Options? In Texas? Play That Again For Me ...
The County Line, by virtue of its self-described location on Bull Creek—or as locals call it, "the lake"—rather than in downtown Austin, might not be the most well-known of the Texas state capital's many barbecue destinations. But aside from its excellent ribs, it has one curiosity many others do not: a talking bathroom, which translates traditional American English into 'Texan'.
Appropriately enough, one of my favorites among the couple of phrases I was graced with was for, "Sorry, I didn't understand you," which in Texan translates to, "You're going to have to play that again for me". Like a record, in a jukebox.
This is Texas, y'all.
Teaching Moments
Austin, of course, is much more though. A hotbed of technology talent, it now hosts offices of Pine River Capital, whose CTO was profiled in Waters last year, and a frequent source of ours, Broadway Technology, among many other investment and shops and software providers focused on finance.
In fact, education was the theme throughout my trip last week, as it popped up—if in a far more refined form—throughout the annual Options Industry Conference, held this year at Lost Pines.
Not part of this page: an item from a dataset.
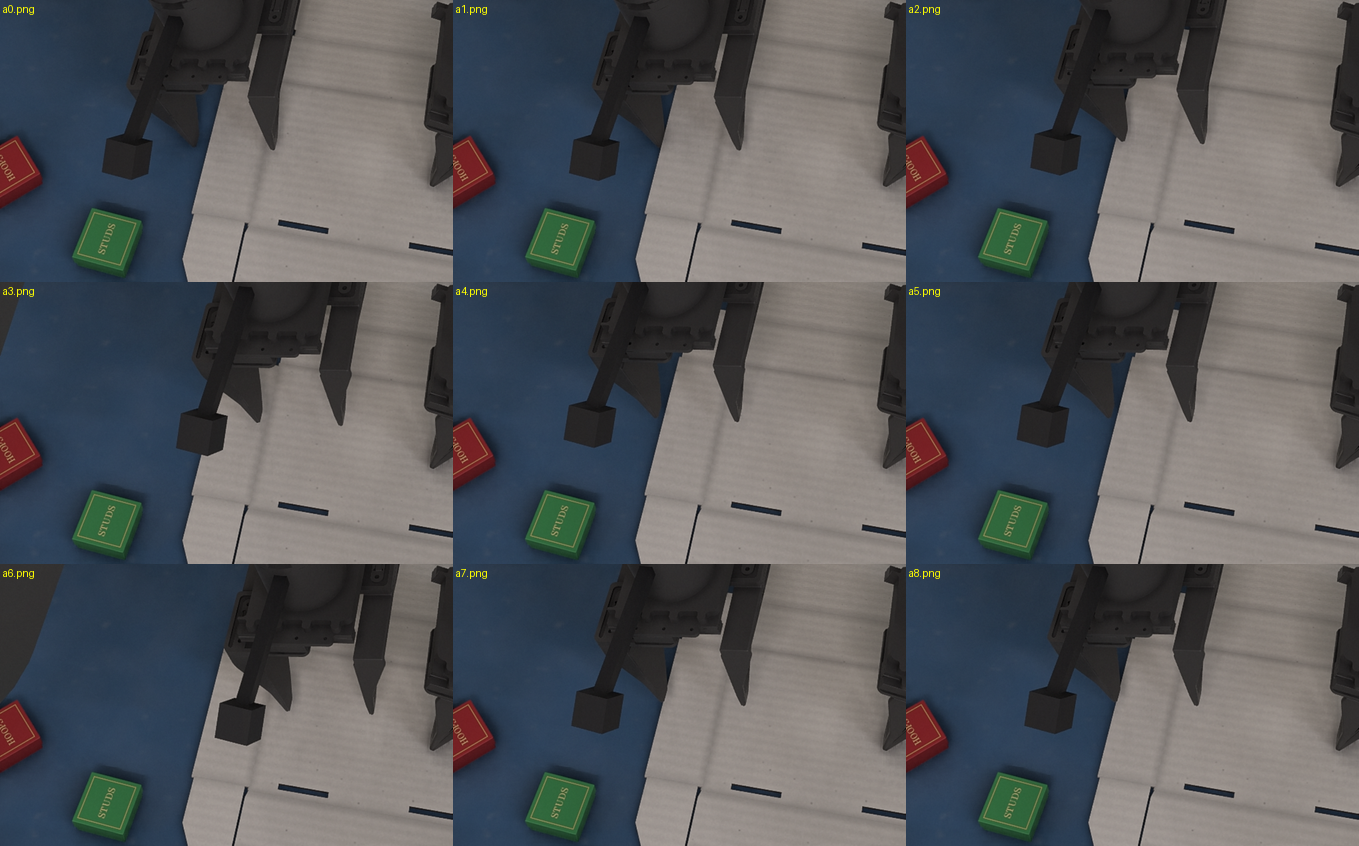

Above all there was a sentiment that options generally need more uptake to flourish, and the worry that the buy side—whether actively-managed hedge funds or public pension funds, and every investment manager in between—doesn't necessarily understand what it can do with these products, so much as fear how quickly they can go very, very wrong.
The questions were various: What number of exchanges is too many? How, just as the last panel did and the one before it, are we still talking about Flash Boys? And why, for the first and probably last time in recorded history, did Citadel sponsor a beverage-toting donkey? (I personally think it was a shrewd move.)
Over three days a lot of colorful debate ensued, but above all, there was a sentiment that options generally need more uptake to flourish. This was borne of the concern that the buy side—whether aggressive hedge funds or public pension funds, and every investment manager in between—doesn't necessarily understand what it can do with these products, so much as fear how quickly they can go very, very wrong.
You can't really grow the pie without their increased interest, various attendees agreed, but many veterans of options already like its microstructure: it has the fungibility futures don't, but without the dark pools, internalization, and suspicion that frustrates equities. So, how do you make options more popular otherwise?
I didn't exactly walk away with one "silver bullet" solution, because there isn't one. But a lot of suggestions were voiced, and unsurprisingly, many were of a technical nature.
They included standardizing the error and adjustment rules processing industry-wide, more clearing offerings for certain OTC products, and being more innovative about trade matching and crossing engines, which NYSE AMEX is doing with its new Cube auction mechanism. Then from the specialist vendors like Tradelegs and Austin's own S3, deeper analytics to help the buy side really understand how a complex spread option can—or can't—be optimally executed, and get a razorsharp handle on the 'greeks' it produces back at a portfolio level.
From the big and relatively easy, then, all the way down to very minute and mathematically complex, there is a lot still to be done—and a lot of details to be worked out. Having so much of the industry on the same page would seem a good first step.
I'm sure those conversations will continue at next year's gathering, in Miami. Whether the donkey—or talking bathroom—makes the trip remains to be seen, but that's why Austin is famously known for being "weird", and why it will be fondly remembered.
Speaking of Unique Buy Sides
Staying in the Lone Star State—and on the topic of education—for just a minute longer, it's also worth previewing an upcoming cover profile for Waters, which will take an in-depth look at the University of Texas's $32.6 billion endowment manager, Utimco, and its chief technologist, Uche Abalogu.
Mr. Abalogu, whose background includes stints at Goldman Sachs and a New York-based hedge fund, had a lot to say—about the burgeoning data requirements at a highly diversified endowment like his, the industry's efforts at better meeting them, as well as his newly-adopted state—and it is indicative of the way technology has moved upstream on the buy side that Utimco will be Waters' first profile of a public investor.
I look forward to telling his story.